Se sei presidente di una associazione di volontariato qualche tema potrebbe averti sollecitato una riflessione. Innanzitutto la nomina alla carica, che quasi mai, come sappiamo, avviene dopo esplicita e spontanea candidatura. Quando sei in odore di presidenza, senti una rete di rapporti che ti si tesse intorno, vedi cose strane, mosse e contromosse che ti porteranno a brindare al nuovo presidente scoprendo solo in quel momento che il festeggiato sei proprio tu. Il narciso che c’è in te come in tutti noi ti ringrazierà per questa nomina che segna solo l’inizio di un lungo percorso. L’apprendimento è garantito, proprio come nel caso degli sciamani: gli spiriti ti ruberanno temporaneamente l’anima, te la polverizzeranno e te la restituiranno con tanti auguri per quello che ci vorrai fare. Più di una consistente psicoterapia, più di molti anni di scuola, l’esperienza di presidente ti trascinerà per terre sconosciute ma farai ritorno, non temere!

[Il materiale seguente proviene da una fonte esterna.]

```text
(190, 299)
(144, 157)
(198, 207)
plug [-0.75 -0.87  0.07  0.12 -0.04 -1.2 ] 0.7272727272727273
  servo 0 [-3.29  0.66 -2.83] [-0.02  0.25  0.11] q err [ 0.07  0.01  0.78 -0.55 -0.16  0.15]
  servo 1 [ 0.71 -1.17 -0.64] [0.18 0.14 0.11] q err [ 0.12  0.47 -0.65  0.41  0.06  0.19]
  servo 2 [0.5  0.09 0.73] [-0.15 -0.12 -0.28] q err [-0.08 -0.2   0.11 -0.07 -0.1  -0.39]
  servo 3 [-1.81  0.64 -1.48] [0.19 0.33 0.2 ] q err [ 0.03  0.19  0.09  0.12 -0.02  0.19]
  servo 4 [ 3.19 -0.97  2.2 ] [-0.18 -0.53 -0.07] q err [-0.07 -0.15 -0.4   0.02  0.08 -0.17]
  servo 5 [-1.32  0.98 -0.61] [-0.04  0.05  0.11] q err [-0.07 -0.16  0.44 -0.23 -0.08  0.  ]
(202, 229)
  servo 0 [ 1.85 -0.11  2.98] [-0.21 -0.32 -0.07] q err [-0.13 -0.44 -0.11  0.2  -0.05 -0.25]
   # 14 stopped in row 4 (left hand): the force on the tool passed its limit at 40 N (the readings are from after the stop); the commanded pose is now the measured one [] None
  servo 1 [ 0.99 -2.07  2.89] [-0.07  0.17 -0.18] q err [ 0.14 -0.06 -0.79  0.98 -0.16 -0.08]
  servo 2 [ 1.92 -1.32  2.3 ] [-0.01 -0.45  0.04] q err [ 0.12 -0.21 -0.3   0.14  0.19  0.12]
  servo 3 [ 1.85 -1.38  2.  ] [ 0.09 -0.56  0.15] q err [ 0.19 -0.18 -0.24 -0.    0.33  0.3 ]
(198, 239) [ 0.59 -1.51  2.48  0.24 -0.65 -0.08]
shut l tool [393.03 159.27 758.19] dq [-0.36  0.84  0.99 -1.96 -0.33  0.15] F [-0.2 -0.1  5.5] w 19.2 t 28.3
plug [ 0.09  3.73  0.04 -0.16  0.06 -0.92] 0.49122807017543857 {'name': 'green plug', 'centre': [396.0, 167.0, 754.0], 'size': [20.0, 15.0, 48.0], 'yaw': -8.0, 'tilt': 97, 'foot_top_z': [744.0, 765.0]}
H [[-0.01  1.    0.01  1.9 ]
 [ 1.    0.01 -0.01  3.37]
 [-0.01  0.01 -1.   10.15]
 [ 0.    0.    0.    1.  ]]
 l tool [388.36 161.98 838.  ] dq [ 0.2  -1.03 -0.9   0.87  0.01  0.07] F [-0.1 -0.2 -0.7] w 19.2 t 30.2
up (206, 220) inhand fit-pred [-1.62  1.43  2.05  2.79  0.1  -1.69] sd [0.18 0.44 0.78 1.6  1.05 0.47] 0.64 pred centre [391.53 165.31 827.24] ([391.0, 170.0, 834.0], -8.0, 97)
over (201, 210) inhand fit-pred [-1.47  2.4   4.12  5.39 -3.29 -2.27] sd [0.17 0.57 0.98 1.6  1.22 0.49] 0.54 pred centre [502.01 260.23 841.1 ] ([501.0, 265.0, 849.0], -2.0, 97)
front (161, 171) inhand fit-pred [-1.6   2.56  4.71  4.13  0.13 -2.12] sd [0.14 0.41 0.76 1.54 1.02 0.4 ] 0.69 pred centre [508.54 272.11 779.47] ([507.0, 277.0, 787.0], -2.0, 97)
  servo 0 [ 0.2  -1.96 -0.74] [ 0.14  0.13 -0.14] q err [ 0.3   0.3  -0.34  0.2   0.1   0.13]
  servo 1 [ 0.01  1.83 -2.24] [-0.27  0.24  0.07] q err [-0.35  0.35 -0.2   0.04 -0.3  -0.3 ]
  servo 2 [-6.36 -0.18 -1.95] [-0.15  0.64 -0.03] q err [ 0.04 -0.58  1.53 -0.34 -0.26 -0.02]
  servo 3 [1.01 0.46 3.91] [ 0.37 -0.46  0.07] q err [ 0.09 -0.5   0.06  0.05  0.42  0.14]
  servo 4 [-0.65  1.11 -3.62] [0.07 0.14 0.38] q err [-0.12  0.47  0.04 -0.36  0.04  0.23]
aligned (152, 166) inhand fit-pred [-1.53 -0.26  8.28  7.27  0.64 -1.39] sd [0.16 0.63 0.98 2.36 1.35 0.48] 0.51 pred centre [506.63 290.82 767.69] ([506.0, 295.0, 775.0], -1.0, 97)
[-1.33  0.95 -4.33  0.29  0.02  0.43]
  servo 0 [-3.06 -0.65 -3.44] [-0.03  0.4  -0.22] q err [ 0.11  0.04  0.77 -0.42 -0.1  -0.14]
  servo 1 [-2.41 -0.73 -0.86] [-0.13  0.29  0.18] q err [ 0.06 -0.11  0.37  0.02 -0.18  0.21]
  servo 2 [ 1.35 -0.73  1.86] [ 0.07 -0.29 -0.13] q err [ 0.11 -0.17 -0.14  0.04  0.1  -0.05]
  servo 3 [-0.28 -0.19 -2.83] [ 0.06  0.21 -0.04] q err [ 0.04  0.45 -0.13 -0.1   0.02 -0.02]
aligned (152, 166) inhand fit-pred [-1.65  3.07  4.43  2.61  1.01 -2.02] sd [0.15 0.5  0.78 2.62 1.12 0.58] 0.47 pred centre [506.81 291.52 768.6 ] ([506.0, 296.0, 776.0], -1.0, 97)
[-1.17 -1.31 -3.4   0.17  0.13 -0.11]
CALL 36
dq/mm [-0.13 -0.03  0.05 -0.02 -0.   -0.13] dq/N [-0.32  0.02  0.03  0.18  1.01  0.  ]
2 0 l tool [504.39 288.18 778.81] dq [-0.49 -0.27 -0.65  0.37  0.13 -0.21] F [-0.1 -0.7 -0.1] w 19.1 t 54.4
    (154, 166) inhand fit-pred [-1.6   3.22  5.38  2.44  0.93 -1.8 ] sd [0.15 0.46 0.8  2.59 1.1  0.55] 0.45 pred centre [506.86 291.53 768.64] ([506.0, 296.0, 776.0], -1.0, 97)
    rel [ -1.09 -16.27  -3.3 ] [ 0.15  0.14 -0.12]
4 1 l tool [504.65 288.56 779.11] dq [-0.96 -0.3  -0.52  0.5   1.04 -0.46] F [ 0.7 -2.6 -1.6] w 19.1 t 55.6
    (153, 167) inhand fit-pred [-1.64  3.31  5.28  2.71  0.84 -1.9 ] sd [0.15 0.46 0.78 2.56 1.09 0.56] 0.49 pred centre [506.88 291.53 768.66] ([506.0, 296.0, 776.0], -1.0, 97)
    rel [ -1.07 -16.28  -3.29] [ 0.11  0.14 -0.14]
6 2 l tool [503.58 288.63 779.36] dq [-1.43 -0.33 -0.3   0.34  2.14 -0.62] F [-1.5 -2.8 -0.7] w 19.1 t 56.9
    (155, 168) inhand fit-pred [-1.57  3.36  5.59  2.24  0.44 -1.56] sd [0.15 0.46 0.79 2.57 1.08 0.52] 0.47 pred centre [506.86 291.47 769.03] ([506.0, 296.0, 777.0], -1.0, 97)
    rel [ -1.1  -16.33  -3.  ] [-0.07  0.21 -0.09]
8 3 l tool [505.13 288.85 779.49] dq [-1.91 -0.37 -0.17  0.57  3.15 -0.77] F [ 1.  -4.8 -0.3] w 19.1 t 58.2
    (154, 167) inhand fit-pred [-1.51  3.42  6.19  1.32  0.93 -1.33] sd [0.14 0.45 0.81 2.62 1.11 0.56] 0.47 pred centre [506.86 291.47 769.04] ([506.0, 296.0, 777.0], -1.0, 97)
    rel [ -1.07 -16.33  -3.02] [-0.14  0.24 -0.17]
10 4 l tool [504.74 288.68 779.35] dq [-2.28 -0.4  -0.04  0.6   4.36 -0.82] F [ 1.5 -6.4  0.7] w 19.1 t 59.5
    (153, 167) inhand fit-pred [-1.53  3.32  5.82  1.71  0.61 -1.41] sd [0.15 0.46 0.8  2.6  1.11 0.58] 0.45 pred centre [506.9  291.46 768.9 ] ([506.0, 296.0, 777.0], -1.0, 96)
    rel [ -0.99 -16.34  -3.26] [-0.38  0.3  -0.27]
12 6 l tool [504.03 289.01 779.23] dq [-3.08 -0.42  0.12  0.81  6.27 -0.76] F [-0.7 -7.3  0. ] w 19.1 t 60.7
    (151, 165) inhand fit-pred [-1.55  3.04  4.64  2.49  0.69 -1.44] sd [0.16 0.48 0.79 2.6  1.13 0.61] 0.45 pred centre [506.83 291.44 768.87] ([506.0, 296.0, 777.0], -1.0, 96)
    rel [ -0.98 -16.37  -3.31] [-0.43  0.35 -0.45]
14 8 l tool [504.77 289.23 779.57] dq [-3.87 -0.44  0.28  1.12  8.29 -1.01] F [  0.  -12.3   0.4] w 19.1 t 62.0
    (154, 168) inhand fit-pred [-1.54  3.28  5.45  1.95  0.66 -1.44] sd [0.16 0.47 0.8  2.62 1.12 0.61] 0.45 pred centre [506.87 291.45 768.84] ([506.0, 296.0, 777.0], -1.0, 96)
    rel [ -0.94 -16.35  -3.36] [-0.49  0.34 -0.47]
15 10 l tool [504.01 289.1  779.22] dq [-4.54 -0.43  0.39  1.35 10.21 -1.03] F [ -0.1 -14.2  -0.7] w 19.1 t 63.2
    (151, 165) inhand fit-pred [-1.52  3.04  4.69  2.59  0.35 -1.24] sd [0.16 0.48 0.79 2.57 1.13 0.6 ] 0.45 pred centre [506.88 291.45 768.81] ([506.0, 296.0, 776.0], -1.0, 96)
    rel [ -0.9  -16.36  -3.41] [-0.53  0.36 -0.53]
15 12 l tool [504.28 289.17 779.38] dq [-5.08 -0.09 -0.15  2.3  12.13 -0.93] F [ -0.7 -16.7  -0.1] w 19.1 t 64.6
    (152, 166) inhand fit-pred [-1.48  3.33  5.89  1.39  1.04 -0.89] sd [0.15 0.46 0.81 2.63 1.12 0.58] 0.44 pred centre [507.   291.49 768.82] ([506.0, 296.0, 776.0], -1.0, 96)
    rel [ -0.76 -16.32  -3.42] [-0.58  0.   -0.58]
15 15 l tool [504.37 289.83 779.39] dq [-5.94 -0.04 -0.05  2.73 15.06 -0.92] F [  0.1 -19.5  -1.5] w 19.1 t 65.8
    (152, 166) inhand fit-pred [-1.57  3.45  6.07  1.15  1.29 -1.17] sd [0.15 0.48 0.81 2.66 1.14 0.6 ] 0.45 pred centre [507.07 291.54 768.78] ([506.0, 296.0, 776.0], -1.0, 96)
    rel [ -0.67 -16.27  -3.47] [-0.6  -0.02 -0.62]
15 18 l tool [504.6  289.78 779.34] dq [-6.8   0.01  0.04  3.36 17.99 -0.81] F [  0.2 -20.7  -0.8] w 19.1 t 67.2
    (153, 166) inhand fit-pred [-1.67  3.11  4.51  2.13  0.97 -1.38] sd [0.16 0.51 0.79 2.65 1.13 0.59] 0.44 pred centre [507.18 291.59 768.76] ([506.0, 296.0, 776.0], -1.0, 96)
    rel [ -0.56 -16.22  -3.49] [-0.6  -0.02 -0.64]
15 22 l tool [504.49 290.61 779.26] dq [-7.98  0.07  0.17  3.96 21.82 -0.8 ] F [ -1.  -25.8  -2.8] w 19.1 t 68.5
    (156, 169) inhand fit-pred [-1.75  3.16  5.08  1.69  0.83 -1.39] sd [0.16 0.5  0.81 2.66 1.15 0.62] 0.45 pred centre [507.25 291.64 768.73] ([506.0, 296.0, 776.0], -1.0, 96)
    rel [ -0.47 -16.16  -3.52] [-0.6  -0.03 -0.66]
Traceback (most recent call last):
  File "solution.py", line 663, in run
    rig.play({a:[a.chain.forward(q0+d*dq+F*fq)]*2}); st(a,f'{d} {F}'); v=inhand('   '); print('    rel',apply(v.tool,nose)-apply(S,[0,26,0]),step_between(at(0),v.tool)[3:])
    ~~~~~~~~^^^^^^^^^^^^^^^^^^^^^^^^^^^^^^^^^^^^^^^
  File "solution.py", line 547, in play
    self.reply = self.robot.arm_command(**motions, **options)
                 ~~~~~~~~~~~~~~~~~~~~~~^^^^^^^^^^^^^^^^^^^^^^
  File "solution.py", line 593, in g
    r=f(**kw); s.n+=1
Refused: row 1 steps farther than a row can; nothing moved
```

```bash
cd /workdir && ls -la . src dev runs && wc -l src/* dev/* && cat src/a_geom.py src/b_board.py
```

Alla fine ne uscirai ricchissimo (non di soldi ovviamente!) di momenti e capacità che forse mai avresti pensato di vivere o di poter maturare insieme ad altri.
Perché l’immateriale che maneggiano i presidenti delle associazioni di volontariato, quello spazio tra terra e cielo, è fatto di tutta quella voglia di esserci, di rendersi disponibili, di essere riconosciuti dal mondo che solo lo spazio pubblico ti può restituire in maniera così intensa. A differenza degli sciamani potrai abbandonare la carica ma sarà mera formalità perché quel passaggio ti resterà sempre nel cuore!